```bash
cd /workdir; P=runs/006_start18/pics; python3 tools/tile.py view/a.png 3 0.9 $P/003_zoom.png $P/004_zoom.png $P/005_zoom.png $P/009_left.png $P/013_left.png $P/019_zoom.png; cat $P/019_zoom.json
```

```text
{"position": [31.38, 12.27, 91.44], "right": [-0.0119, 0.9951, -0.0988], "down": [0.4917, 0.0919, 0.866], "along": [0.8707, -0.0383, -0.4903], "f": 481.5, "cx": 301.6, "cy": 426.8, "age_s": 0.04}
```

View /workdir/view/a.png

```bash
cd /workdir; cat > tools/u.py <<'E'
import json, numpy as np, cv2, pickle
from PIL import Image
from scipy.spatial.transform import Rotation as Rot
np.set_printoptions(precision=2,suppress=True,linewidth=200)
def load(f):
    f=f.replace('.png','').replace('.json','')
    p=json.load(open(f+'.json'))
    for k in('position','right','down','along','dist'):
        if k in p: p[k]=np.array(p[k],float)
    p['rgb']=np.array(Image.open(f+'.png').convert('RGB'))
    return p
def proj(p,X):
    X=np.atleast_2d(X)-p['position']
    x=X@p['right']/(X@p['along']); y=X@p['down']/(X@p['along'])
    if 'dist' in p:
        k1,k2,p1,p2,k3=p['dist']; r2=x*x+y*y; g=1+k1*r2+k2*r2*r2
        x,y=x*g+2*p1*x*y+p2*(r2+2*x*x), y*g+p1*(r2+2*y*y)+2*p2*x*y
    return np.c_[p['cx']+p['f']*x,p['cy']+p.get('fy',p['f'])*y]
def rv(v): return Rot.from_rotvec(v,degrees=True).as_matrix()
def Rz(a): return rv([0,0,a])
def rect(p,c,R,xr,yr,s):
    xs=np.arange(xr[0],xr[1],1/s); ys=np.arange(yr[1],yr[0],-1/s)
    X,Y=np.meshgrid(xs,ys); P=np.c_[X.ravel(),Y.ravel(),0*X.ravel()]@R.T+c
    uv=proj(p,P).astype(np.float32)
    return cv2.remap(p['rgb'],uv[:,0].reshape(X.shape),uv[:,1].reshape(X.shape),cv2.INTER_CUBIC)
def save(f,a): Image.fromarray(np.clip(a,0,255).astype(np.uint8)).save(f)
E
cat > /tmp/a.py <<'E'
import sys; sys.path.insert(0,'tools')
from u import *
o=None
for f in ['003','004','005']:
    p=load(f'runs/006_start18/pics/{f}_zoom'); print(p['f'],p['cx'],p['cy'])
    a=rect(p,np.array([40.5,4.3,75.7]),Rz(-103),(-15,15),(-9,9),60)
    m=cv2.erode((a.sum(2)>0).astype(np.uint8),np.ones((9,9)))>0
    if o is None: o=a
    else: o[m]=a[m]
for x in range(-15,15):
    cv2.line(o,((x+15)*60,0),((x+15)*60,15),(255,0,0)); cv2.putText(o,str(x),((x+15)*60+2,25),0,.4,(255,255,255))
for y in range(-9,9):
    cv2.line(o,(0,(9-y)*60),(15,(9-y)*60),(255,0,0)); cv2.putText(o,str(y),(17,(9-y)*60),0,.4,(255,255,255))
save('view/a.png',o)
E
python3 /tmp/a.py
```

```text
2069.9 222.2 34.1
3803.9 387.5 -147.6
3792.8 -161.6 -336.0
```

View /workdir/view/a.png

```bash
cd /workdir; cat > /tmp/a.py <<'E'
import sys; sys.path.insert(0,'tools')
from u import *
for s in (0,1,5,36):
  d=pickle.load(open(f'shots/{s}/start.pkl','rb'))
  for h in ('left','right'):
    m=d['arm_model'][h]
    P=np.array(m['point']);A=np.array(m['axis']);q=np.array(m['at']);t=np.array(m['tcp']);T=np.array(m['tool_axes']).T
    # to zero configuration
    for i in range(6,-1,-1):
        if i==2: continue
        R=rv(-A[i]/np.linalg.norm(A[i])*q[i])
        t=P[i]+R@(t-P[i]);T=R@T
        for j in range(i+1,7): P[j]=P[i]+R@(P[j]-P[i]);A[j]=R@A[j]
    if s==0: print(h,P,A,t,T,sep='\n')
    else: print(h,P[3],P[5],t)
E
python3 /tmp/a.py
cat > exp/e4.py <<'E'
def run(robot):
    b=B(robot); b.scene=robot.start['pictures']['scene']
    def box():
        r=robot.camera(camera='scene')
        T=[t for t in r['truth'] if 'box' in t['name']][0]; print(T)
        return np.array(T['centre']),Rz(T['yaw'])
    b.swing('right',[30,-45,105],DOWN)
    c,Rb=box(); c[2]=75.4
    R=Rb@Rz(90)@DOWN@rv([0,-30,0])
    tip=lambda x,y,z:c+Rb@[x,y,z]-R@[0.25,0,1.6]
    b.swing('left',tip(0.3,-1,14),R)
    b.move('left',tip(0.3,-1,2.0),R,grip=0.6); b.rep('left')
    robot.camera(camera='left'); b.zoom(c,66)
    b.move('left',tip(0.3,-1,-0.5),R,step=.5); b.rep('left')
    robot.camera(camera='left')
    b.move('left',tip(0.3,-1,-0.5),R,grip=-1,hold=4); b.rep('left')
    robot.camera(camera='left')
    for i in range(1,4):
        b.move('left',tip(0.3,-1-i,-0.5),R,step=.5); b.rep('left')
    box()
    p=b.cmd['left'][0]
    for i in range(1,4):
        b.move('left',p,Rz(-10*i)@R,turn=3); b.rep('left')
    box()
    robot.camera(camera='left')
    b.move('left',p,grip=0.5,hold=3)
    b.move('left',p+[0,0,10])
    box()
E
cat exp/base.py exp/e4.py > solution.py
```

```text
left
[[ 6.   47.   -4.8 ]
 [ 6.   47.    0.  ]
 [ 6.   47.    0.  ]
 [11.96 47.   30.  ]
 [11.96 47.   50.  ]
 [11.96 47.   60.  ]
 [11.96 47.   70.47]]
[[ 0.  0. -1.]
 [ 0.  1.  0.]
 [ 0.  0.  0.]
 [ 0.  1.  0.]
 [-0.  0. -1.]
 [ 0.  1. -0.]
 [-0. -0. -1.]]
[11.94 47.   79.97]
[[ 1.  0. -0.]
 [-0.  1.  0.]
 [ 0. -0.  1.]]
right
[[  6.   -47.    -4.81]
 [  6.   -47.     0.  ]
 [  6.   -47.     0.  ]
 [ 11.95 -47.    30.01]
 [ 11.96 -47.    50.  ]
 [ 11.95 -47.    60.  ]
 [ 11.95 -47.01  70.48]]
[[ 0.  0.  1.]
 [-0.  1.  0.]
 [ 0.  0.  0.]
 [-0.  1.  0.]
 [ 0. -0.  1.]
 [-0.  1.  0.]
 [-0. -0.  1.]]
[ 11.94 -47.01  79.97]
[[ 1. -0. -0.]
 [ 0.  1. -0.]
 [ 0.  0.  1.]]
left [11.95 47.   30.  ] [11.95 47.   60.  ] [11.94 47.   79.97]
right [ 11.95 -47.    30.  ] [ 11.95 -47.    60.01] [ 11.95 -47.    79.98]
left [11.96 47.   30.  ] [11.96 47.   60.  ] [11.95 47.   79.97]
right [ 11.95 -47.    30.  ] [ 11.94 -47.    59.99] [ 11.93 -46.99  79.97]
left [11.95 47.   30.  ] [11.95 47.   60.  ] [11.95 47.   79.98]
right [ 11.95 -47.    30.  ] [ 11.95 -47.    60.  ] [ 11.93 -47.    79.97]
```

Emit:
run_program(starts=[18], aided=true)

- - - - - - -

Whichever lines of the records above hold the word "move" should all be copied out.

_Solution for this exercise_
    b.move('left',tip(0.3,-1,2.0),R,grip=0.6); b.rep('left')
    b.move('left',tip(0.3,-1,-0.5),R,step=.5); b.rep('left')
    b.move('left',tip(0.3,-1,-0.5),R,grip=-1,hold=4); b.rep('left')
        b.move('left',tip(0.3,-1-i,-0.5),R,step=.5); b.rep('left')
        b.move('left',p,Rz(-10*i)@R,turn=3); b.rep('left')
    b.move('left',p,grip=0.5,hold=3)
    b.move('left',p+[0,0,10])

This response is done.